I was fighting back urges to shout "Lenne, don't go! I need you!" the whole time. We were standing in the entrance door, hugging each other for what would probably be the last time.

"Shuyin, don't be afraid. I'll come back." I nodded, holding her tightly, refusing to let go. (As always) "Lenne, I won't let you die. I'll find a way to save you." I said with a voice quiet unlike my own.

"Shuyin…..please! Just live, and wait for me to come back to you!"

Lenne wouldn't let go either. "Oh, a thousand words call out through the ages. They'll cradle you, turning all of your lonely years to only days." She whispered in my ear. I smiled, as I recognised the last part of "1000 no kobota". Lenne smiled at me. She kissed me, holding the kiss long, trying to give me some of her before she left. "This kiss will probably be the last I'll ever receive from her." I thought, and an unbearable sorrow filled me then. Lenne broke the kiss, looking into my eyes with the same loving gaze she had had when we lied in bed together that night which seemed so long ago. "I'll return, Shuyin. Don't worry." And with that, she left me.

I'd never imagined that something like this could ever happen to us.

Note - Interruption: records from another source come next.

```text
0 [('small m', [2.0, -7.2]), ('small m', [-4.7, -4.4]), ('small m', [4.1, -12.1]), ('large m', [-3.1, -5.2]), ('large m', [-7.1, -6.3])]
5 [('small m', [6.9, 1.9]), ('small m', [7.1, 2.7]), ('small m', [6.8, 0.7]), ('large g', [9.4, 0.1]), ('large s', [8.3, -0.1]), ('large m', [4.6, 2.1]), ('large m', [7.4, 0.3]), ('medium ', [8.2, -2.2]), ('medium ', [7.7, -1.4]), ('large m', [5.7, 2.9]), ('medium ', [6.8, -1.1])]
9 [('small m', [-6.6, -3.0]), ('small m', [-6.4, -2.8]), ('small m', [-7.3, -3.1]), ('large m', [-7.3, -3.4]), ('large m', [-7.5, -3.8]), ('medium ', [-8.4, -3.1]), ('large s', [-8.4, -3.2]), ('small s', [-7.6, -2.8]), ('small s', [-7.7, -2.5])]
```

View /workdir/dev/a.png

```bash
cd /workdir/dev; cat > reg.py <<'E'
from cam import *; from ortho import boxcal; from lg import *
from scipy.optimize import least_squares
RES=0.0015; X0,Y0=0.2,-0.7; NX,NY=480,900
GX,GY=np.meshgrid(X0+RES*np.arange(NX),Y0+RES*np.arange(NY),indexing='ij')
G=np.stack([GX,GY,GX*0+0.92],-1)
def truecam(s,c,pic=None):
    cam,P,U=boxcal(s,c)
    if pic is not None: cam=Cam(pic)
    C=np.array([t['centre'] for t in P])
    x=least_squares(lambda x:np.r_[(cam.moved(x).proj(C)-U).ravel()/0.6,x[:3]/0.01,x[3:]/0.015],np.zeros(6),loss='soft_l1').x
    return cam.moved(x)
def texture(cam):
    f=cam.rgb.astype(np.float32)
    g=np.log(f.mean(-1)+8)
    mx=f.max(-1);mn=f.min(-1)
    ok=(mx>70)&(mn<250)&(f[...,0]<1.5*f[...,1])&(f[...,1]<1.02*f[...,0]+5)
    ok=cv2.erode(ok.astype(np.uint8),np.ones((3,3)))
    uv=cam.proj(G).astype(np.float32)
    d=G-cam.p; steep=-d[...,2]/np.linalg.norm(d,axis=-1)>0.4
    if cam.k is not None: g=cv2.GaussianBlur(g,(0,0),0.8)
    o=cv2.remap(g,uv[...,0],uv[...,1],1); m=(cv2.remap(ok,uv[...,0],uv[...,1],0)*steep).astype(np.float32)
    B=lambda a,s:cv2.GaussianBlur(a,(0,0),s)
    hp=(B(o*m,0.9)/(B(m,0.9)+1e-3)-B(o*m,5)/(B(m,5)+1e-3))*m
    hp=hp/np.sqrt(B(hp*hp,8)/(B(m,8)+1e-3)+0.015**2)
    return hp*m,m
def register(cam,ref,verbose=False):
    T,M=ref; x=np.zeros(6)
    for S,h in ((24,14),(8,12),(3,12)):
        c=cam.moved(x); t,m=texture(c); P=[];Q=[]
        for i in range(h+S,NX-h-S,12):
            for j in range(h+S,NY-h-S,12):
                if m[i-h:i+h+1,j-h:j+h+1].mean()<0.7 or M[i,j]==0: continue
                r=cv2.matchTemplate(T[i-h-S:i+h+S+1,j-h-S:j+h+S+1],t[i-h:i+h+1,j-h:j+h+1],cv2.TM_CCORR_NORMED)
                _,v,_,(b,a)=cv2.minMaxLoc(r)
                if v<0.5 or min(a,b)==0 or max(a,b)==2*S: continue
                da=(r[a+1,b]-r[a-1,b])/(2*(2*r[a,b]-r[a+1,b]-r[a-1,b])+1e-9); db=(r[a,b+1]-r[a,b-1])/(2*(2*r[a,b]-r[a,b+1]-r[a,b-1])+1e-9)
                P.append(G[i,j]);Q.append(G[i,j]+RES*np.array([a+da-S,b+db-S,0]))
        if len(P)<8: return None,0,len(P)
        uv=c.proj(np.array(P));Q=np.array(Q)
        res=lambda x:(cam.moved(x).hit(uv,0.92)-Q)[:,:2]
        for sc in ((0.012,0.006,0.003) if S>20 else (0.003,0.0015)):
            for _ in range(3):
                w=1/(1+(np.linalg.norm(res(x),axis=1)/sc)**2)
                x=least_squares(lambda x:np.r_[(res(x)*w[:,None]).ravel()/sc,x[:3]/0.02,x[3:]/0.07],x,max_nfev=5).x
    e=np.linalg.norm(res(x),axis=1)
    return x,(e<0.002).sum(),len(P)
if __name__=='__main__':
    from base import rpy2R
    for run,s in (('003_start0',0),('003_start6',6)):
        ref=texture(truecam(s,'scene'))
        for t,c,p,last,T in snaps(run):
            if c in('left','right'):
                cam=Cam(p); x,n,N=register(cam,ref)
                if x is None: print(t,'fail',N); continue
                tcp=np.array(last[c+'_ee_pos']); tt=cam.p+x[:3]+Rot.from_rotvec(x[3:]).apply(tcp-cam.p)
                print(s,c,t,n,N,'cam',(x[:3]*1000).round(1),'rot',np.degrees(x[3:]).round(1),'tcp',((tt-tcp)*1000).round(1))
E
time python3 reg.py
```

I ran to a window in the living room, hoping to get one last glimpse of her as she soared across the now sleepy city of Zanarkand. But all I could see when I looked up at the sky was a storm with dark clouds sending bolts of lightning and icy cold rain over my hometown.

I stood like that for a long time, looking up at the sky without really seeing it. I was thinking about Lenne and the life we'd had together, before all this started. I felt how the familiar feeling of fear for losing Lenne overwhelmed me completely.

She was going out to fight in a Machina war, and all I could do was watch, helplessly, without any means of protecting the only woman I loved. "There must be some way I can save you, Lenne!" I screamed out aloud in desperation, but no one heard me, Lenne least of all.

A few painful days later, when I went to bed, I felt nothing but a terrible emptiness inside of me, robbing me of all my chances of sleeping. It had been like that ever since Lenne departed. Oh, it was so painful! There was no woman by my side to make love to me. Since Lenne left me for the frontlines, I could no longer feel the warmth of Lenne's naked body against mine in the night, when we lay in bed. I lay there alone now, staring up at the ceiling without managing to fall asleep. Image after image of my life with Lenne flashing before my eyes. "My dear, dear Lenne, please come back alive." I whispered. I lay there for endless hours. The loss of Lenne's body tortured me emotionally beyond imagination. I missed her. I wanted her so much. Even after just a few days without Lenne, I felt this way. Perhaps it had something to do with that she'd just gone to war to fight against Bevelle's feared Machina. I thought back on the night we'd had together in bed.

I remembered her face, so blissful and completely relaxed when I had rubbed her core.

I remembered how she'd told me: "Please, don't hesitate. I'll always be yours." And I remembered how I'd feared losing her, even while we lay in bed together. Now, I had no one to lie in bed with. My Lenne had left me, leaving a gigantic hole in my heart when she left. The moment Lenne went out of the door, I felt as if a part of myself got ripped to pieces. Lenne was my world. Without her, I had nothing. And now, she'd left me. I turned my head and looked at the side where Lenne slept. It was so indescribably painful not to see her sleep there, so peacefully, with her arms locked tightly around me. I put my arms around myself. I missed Lenne's arms around me in the night so much. It was all that I could think about. "This is the worst night I've ever experienced." I thought miserably, just staring up at the ceiling.